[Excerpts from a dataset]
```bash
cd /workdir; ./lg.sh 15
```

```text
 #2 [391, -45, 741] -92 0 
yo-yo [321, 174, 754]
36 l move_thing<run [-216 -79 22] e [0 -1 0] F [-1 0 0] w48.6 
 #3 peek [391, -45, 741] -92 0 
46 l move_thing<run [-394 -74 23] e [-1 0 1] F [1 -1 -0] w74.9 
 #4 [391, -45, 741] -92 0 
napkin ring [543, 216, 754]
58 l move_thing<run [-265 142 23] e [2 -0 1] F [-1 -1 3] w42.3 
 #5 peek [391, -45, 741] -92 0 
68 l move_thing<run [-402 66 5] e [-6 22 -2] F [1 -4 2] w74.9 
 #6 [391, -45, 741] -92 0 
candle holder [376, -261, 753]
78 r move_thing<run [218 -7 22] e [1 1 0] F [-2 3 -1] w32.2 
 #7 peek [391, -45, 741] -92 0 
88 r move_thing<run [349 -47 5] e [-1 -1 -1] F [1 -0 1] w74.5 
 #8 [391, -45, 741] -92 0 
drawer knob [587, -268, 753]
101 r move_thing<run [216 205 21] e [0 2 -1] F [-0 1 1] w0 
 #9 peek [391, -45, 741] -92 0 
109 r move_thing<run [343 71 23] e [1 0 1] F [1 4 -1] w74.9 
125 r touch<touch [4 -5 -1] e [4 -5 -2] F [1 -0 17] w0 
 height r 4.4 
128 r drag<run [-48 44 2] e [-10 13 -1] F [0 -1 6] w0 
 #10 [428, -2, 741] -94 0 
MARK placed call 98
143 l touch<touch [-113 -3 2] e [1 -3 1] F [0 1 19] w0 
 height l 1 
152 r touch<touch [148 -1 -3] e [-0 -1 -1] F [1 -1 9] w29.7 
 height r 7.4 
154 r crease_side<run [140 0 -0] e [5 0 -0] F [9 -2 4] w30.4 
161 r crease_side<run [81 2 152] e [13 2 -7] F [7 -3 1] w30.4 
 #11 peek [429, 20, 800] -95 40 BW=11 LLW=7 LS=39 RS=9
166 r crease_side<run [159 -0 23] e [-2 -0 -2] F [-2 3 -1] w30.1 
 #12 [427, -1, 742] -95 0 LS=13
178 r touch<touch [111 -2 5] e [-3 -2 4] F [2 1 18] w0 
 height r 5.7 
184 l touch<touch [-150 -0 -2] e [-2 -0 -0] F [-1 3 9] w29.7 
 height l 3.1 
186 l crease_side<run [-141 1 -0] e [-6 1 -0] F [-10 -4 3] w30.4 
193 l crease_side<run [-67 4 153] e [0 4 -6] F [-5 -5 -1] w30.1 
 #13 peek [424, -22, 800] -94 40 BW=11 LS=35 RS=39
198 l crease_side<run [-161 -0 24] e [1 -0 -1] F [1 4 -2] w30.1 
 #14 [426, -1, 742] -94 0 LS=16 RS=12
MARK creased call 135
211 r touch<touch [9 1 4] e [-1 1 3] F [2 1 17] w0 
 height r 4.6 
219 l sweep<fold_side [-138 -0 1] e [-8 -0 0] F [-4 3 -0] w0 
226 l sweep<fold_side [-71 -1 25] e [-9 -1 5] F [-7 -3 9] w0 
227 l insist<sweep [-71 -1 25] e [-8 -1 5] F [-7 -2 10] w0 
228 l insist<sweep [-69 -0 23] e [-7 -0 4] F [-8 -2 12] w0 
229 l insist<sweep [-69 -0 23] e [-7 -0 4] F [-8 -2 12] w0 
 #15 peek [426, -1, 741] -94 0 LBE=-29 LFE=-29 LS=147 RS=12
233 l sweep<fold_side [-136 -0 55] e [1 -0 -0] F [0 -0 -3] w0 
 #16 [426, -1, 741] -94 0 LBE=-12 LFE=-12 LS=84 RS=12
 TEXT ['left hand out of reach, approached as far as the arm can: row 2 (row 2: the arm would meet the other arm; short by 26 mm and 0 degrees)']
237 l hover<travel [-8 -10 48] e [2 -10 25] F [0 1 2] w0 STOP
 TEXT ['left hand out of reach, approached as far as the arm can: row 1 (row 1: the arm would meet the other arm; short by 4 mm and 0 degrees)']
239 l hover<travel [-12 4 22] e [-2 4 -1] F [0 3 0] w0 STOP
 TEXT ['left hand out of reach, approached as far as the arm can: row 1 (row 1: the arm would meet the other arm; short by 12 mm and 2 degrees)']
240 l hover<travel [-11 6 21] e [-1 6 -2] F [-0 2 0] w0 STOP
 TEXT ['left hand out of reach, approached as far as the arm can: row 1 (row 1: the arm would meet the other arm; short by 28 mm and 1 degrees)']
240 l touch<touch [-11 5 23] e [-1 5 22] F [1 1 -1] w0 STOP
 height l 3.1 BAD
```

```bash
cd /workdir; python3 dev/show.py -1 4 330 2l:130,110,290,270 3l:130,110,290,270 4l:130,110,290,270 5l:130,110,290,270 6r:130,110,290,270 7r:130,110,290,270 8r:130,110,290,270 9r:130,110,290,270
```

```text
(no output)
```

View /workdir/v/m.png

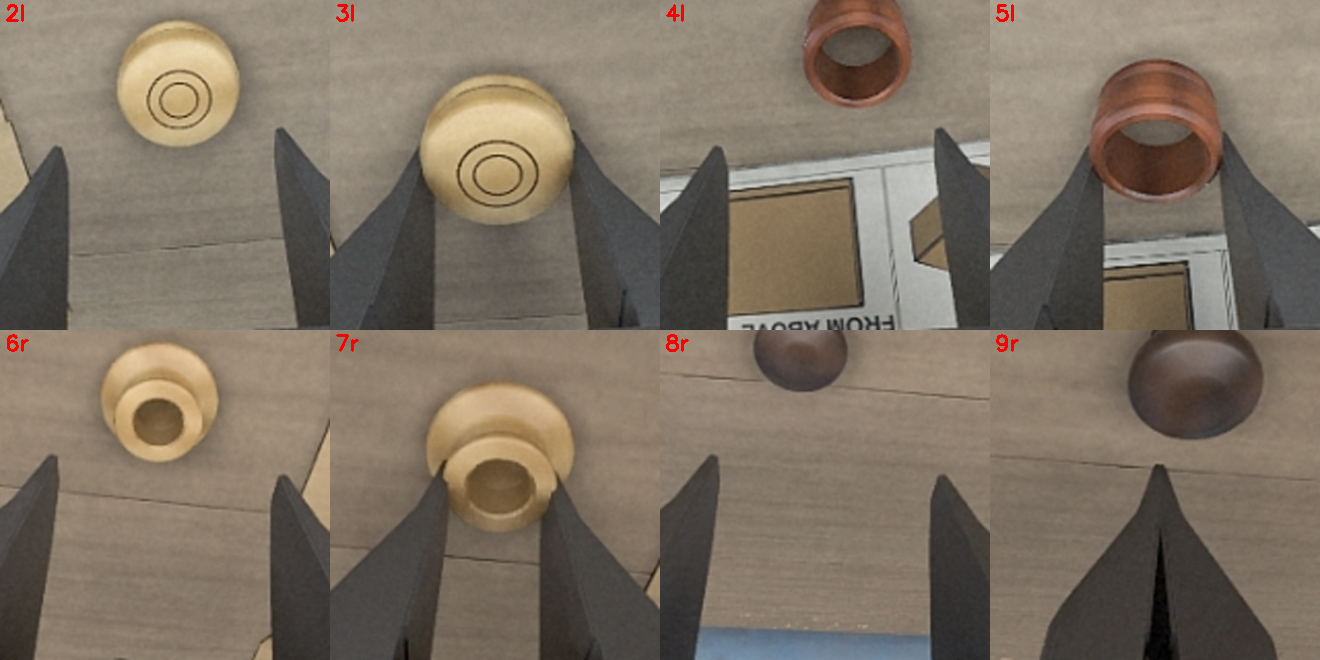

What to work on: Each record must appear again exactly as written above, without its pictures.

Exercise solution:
```bash
cd /workdir; ./lg.sh 15
```

```text
 #2 [391, -45, 741] -92 0 
yo-yo [321, 174, 754]
36 l move_thing<run [-216 -79 22] e [0 -1 0] F [-1 0 0] w48.6 
 #3 peek [391, -45, 741] -92 0 
46 l move_thing<run [-394 -74 23] e [-1 0 1] F [1 -1 -0] w74.9 
 #4 [391, -45, 741] -92 0 
napkin ring [543, 216, 754]
58 l move_thing<run [-265 142 23] e [2 -0 1] F [-1 -1 3] w42.3 
 #5 peek [391, -45, 741] -92 0 
68 l move_thing<run [-402 66 5] e [-6 22 -2] F [1 -4 2] w74.9 
 #6 [391, -45, 741] -92 0 
candle holder [376, -261, 753]
78 r move_thing<run [218 -7 22] e [1 1 0] F [-2 3 -1] w32.2 
 #7 peek [391, -45, 741] -92 0 
88 r move_thing<run [349 -47 5] e [-1 -1 -1] F [1 -0 1] w74.5 
 #8 [391, -45, 741] -92 0 
drawer knob [587, -268, 753]
101 r move_thing<run [216 205 21] e [0 2 -1] F [-0 1 1] w0 
 #9 peek [391, -45, 741] -92 0 
109 r move_thing<run [343 71 23] e [1 0 1] F [1 4 -1] w74.9 
125 r touch<touch [4 -5 -1] e [4 -5 -2] F [1 -0 17] w0 
 height r 4.4 
128 r drag<run [-48 44 2] e [-10 13 -1] F [0 -1 6] w0 
 #10 [428, -2, 741] -94 0 
MARK placed call 98
143 l touch<touch [-113 -3 2] e [1 -3 1] F [0 1 19] w0 
 height l 1 
152 r touch<touch [148 -1 -3] e [-0 -1 -1] F [1 -1 9] w29.7 
 height r 7.4 
154 r crease_side<run [140 0 -0] e [5 0 -0] F [9 -2 4] w30.4 
161 r crease_side<run [81 2 152] e [13 2 -7] F [7 -3 1] w30.4 
 #11 peek [429, 20, 800] -95 40 BW=11 LLW=7 LS=39 RS=9
166 r crease_side<run [159 -0 23] e [-2 -0 -2] F [-2 3 -1] w30.1 
 #12 [427, -1, 742] -95 0 LS=13
178 r touch<touch [111 -2 5] e [-3 -2 4] F [2 1 18] w0 
 height r 5.7 
184 l touch<touch [-150 -0 -2] e [-2 -0 -0] F [-1 3 9] w29.7 
 height l 3.1 
186 l crease_side<run [-141 1 -0] e [-6 1 -0] F [-10 -4 3] w30.4 
193 l crease_side<run [-67 4 153] e [0 4 -6] F [-5 -5 -1] w30.1 
 #13 peek [424, -22, 800] -94 40 BW=11 LS=35 RS=39
198 l crease_side<run [-161 -0 24] e [1 -0 -1] F [1 4 -2] w30.1 
 #14 [426, -1, 742] -94 0 LS=16 RS=12
MARK creased call 135
211 r touch<touch [9 1 4] e [-1 1 3] F [2 1 17] w0 
 height r 4.6 
219 l sweep<fold_side [-138 -0 1] e [-8 -0 0] F [-4 3 -0] w0 
226 l sweep<fold_side [-71 -1 25] e [-9 -1 5] F [-7 -3 9] w0 
227 l insist<sweep [-71 -1 25] e [-8 -1 5] F [-7 -2 10] w0 
228 l insist<sweep [-69 -0 23] e [-7 -0 4] F [-8 -2 12] w0 
229 l insist<sweep [-69 -0 23] e [-7 -0 4] F [-8 -2 12] w0 
 #15 peek [426, -1, 741] -94 0 LBE=-29 LFE=-29 LS=147 RS=12
233 l sweep<fold_side [-136 -0 55] e [1 -0 -0] F [0 -0 -3] w0 
 #16 [426, -1, 741] -94 0 LBE=-12 LFE=-12 LS=84 RS=12
 TEXT ['left hand out of reach, approached as far as the arm can: row 2 (row 2: the arm would meet the other arm; short by 26 mm and 0 degrees)']
237 l hover<travel [-8 -10 48] e [2 -10 25] F [0 1 2] w0 STOP
 TEXT ['left hand out of reach, approached as far as the arm can: row 1 (row 1: the arm would meet the other arm; short by 4 mm and 0 degrees)']
239 l hover<travel [-12 4 22] e [-2 4 -1] F [0 3 0] w0 STOP
 TEXT ['left hand out of reach, approached as far as the arm can: row 1 (row 1: the arm would meet the other arm; short by 12 mm and 2 degrees)']
240 l hover<travel [-11 6 21] e [-1 6 -2] F [-0 2 0] w0 STOP
 TEXT ['left hand out of reach, approached as far as the arm can: row 1 (row 1: the arm would meet the other arm; short by 28 mm and 1 degrees)']
240 l touch<touch [-11 5 23] e [-1 5 22] F [1 1 -1] w0 STOP
 height l 3.1 BAD
```

```bash
cd /workdir; python3 dev/show.py -1 4 330 2l:130,110,290,270 3l:130,110,290,270 4l:130,110,290,270 5l:130,110,290,270 6r:130,110,290,270 7r:130,110,290,270 8r:130,110,290,270 9r:130,110,290,270
```

```text
(no output)
```

View /workdir/v/m.png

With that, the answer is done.